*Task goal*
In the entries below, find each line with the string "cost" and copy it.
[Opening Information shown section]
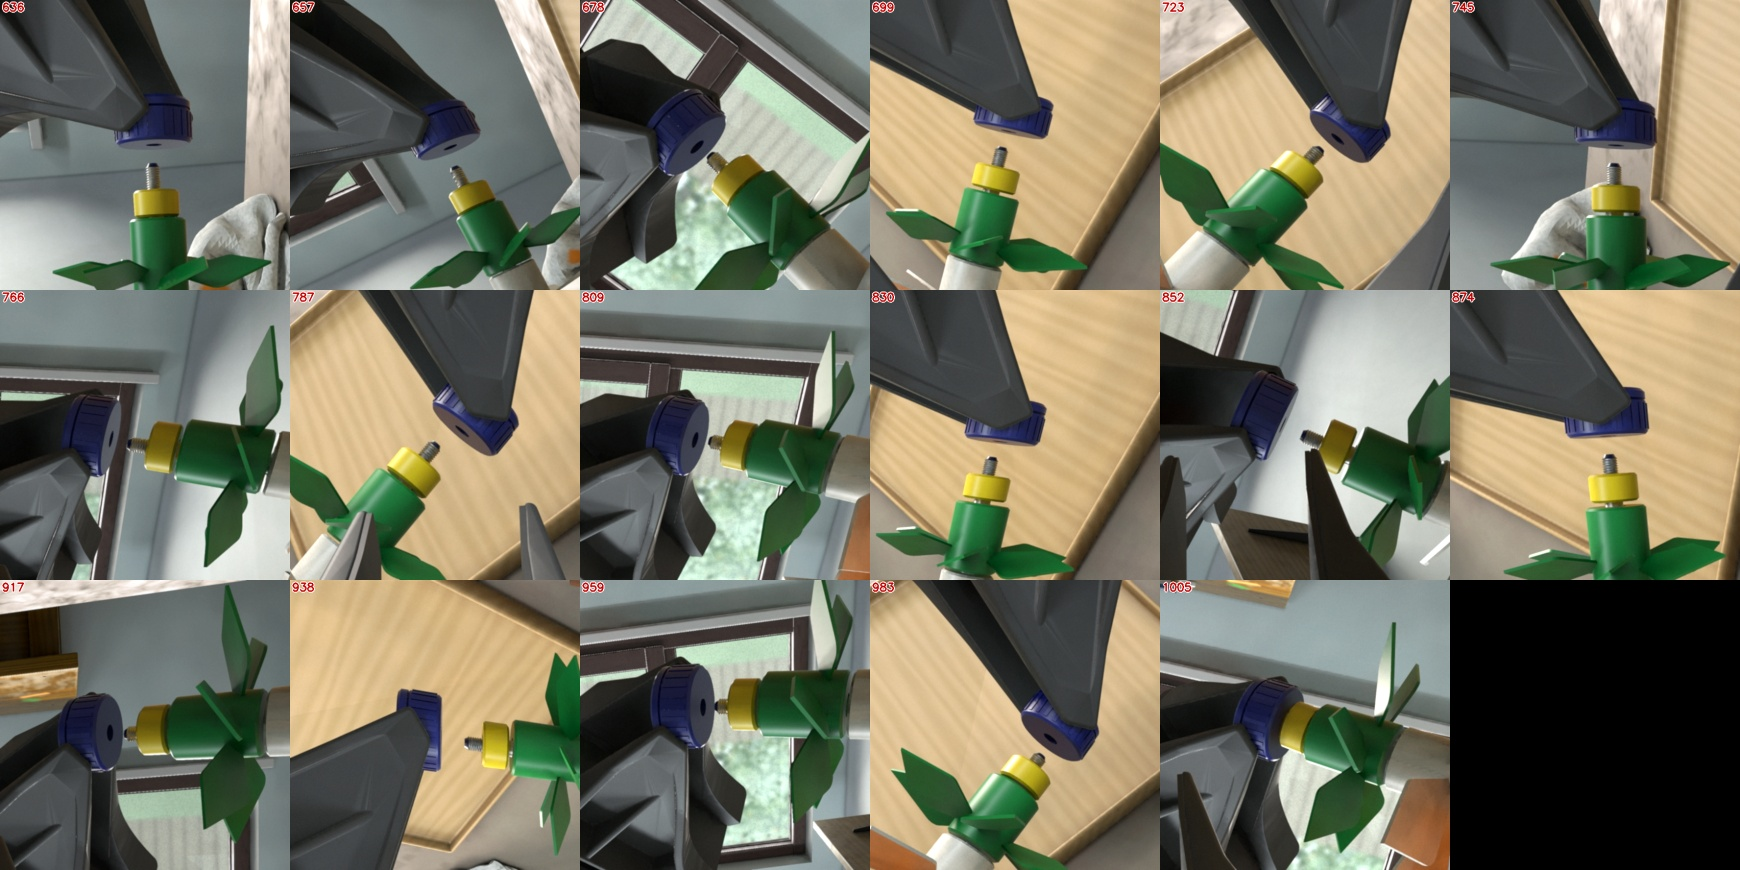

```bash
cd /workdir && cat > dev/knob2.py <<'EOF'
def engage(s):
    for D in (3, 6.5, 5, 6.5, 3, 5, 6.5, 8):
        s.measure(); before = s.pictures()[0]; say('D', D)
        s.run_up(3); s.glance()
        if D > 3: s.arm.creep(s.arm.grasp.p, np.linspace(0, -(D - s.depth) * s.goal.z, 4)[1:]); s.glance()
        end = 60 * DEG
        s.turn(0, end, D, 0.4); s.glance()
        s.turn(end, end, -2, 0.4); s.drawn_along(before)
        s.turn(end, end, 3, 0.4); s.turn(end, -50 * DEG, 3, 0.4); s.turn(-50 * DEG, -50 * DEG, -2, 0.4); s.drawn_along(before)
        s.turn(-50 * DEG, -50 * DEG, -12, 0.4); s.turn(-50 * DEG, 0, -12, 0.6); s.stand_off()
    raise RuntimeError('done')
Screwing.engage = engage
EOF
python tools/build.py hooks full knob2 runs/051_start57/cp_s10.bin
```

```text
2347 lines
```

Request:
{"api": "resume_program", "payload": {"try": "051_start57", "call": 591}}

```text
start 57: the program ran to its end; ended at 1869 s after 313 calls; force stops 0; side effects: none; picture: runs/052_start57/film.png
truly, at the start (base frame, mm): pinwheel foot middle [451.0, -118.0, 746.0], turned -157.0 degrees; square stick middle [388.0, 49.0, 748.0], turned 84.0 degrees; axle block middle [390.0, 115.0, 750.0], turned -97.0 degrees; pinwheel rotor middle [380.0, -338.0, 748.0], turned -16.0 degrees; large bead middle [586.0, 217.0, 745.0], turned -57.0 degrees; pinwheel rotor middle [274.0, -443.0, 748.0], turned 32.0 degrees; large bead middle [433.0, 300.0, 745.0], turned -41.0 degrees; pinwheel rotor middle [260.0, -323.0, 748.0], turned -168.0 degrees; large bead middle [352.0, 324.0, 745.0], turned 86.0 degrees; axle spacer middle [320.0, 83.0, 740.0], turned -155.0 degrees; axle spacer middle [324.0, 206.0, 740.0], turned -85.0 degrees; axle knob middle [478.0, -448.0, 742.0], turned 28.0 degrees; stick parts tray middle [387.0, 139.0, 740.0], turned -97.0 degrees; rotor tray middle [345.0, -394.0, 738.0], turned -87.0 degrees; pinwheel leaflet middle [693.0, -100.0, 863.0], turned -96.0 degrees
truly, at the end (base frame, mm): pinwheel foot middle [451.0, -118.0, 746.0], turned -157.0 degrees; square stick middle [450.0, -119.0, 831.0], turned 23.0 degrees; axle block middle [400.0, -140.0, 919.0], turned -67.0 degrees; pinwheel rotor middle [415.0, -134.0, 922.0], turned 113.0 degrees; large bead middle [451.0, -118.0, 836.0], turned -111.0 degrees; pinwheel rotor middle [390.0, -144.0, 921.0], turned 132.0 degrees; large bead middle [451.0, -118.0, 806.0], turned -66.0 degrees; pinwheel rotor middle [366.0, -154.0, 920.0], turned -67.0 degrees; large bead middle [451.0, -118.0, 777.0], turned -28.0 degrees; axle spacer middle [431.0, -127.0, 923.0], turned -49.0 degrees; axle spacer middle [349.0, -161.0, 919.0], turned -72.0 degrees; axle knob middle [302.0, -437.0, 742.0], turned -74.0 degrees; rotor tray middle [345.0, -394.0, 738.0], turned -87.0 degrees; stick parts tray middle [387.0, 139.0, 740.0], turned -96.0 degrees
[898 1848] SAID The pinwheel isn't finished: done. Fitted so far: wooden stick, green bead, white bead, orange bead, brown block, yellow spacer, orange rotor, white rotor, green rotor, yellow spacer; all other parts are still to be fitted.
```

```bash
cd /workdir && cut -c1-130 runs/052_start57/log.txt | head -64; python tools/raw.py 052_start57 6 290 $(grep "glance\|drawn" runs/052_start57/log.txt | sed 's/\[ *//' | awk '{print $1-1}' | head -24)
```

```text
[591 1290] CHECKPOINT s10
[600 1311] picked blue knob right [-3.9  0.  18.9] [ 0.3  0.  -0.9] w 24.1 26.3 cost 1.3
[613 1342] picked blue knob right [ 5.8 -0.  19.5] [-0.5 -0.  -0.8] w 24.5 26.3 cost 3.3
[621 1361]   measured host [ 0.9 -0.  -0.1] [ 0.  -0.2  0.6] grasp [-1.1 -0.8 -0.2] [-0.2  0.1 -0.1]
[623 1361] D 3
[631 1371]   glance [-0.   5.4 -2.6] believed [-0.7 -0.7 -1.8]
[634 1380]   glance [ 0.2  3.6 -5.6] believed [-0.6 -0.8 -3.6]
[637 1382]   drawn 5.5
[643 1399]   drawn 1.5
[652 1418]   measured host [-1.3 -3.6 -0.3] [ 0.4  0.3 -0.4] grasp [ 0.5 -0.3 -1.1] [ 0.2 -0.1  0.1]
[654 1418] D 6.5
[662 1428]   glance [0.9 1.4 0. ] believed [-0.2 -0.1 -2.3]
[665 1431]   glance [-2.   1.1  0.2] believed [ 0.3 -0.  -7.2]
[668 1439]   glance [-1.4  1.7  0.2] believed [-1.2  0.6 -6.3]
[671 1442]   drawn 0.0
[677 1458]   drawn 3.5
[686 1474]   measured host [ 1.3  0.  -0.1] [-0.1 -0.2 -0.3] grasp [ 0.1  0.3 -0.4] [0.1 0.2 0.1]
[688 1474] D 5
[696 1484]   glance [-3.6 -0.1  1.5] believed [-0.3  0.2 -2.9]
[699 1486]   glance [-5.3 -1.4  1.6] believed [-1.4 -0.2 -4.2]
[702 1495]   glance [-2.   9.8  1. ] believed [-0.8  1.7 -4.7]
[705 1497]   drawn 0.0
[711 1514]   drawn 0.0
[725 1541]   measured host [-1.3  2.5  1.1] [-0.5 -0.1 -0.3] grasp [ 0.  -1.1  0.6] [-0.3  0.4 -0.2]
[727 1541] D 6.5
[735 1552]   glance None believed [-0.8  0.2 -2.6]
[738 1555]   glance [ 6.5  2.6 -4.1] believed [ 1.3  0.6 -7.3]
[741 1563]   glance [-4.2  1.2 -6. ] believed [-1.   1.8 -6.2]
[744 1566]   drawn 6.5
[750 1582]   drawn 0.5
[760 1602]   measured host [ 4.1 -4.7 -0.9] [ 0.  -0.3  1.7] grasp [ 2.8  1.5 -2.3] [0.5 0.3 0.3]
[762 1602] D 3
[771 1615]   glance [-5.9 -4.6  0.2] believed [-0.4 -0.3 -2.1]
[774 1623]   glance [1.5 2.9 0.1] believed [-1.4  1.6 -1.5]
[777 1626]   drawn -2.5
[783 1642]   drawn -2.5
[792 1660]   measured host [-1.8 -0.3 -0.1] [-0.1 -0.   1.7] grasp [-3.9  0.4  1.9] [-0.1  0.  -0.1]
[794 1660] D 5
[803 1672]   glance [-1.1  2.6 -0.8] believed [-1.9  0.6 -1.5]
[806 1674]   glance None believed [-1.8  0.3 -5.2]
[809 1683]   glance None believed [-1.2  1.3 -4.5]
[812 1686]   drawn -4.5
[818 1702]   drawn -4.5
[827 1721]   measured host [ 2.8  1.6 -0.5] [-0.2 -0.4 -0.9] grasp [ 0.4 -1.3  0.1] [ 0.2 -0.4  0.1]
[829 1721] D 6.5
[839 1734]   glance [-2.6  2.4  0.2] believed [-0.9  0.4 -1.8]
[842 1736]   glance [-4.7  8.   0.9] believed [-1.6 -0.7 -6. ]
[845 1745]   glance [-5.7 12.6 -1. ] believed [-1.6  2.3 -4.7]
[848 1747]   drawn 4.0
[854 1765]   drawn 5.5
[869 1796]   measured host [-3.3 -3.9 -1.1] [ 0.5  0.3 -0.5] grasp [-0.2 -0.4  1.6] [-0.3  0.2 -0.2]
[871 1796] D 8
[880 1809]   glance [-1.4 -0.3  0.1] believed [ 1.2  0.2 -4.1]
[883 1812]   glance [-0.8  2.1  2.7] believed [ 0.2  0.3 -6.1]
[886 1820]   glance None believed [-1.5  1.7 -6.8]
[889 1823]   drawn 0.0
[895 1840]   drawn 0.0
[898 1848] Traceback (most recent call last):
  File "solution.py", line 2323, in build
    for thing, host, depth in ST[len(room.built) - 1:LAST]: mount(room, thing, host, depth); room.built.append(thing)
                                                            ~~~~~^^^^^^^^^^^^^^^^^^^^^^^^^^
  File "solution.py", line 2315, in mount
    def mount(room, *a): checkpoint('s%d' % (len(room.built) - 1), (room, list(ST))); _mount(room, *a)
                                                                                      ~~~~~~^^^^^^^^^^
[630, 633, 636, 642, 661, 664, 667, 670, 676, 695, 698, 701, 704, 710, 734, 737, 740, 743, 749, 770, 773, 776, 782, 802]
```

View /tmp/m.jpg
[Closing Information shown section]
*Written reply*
[600 1311] picked blue knob right [-3.9  0.  18.9] [ 0.3  0.  -0.9] w 24.1 26.3 cost 1.3
[613 1342] picked blue knob right [ 5.8 -0.  19.5] [-0.5 -0.  -0.8] w 24.5 26.3 cost 3.3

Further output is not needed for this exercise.